キュッリッキの過去を調べ上げたのはアルカネットだったが、知り得ている情報と照らし合わせても、映像で見せられるとより辛い。胸が締め付けられるほど苦しくなり、アルカネットは荒く息を吐き出した。
「リッキーさんの苦しみは、こんなものではないのでしょうね…」
これまでどれほどの痛みを心に受けていたのだろうと思うと、アルカネットはやりきれない思いでいっぱいになった。

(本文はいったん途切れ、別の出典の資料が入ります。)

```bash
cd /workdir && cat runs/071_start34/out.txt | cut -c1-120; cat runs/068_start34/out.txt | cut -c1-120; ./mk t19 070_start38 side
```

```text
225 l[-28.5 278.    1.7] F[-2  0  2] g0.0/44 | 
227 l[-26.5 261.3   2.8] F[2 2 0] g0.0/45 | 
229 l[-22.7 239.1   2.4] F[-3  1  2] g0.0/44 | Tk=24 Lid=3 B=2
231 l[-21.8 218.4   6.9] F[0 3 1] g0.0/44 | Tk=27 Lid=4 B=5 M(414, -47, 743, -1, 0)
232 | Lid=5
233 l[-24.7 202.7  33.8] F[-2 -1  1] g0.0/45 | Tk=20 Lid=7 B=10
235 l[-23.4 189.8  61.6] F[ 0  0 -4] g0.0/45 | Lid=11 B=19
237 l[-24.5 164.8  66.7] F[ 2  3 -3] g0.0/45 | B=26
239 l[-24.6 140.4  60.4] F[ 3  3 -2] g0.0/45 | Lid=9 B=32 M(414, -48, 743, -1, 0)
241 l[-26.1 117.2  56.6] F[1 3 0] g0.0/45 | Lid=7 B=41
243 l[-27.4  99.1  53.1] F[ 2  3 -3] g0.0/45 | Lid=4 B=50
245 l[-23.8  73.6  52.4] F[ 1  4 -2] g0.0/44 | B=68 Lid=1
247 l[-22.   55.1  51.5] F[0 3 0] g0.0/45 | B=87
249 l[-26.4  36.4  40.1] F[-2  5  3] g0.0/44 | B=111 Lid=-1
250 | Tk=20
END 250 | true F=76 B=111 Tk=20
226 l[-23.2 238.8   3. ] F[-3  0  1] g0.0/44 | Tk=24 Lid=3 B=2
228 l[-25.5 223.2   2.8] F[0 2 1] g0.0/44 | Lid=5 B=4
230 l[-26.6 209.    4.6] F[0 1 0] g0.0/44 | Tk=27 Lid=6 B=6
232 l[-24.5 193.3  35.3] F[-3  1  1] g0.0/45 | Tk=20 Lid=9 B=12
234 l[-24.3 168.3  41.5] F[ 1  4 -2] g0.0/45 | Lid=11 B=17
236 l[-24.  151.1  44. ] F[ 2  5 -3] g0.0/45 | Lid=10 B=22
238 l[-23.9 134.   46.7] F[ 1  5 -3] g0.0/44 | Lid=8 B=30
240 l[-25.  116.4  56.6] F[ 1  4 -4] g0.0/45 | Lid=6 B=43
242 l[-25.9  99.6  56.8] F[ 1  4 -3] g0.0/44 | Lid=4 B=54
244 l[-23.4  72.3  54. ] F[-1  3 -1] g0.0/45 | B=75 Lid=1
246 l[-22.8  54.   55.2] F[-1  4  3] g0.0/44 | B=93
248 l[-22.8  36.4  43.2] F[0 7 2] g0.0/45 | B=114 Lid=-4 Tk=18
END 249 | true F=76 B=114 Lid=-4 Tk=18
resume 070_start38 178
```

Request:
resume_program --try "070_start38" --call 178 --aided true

「子供の時分にこれだけ辛酸な目にあっていれば、立ち直るのは難しいだろう。だが、このままだと、どこへ行っても居場所を失う」
「荒れ方からすると、ほとんど無意識に感情が迸っているような感じでしたね」
「うん。そして正気に戻れば、深い後悔ばかりだ。自分で自分を傷つけている」
「ふむ」
深沈するように俯いたシ・アティウスを見ながら、ベルトルドは腕を組んで小さなため息をついた。
「あれでは遠からず、壊れてしまうだろう。もう限界が見えている。なんとかしてやりたい」
そこで、とベルトルドはデスクに座って脚を組む。
「俺に全部任せろ」
唐突に胸をバンッと叩き、どこから湧いてくるんだろうと思うような自信を顔に貼り付けて、ベルトルドは傲然と言い放った。
とてつもなく無表情なシ・アティウスと、胡乱げに目を眇めるアルカネットに見つめられ、ベルトルドは「なによ」と頬を引きつらせる。
たっぷりと間が空いたあと、アルカネットが深々としたため息をつく。
「偉そうに何を言うかと思えば…。それこそ過去女性問題で、私がどれほど尻拭いさせられたか、アナタ忘れてないでしょうね?」
「救うより遊んで捨てる方が得意なのだと、ずーっと思っていました」
「おまえらな…」
ベルトルドは腕を組んで、ふくれっ面のままそっぽを向いた。
「俺はリッキーに恋をしているんだ。愛している。本気でな」
「へー」
シ・アティウスが棒のような声でツッこむ。キリッと決めたところへ薄い反応が返され、ベルトルドの表情がガックリと歪んだ。
「へーとか言うな、へーとかっ! たいがい無礼だなお前は!」
「失礼、心の声がつい」
「ぐぎぎ」
ベルトルドは噛み付きそうな顔をシ・アティウスに向けたが、涼しくスルーされた。
2人の様子を呆れ顔で見つめながら、アルカネットはさてどうしたものかと思案し始めた。
幼い頃から傷つき続けているキュッリッキの心を救い、癒すためには、それ以上の優しさと愛がなければダメだ。
「負けませんよ…」
シ・アティウスに噛み付き続けるベルトルドの顔を、アルカネットは目を細めて睨みつけた。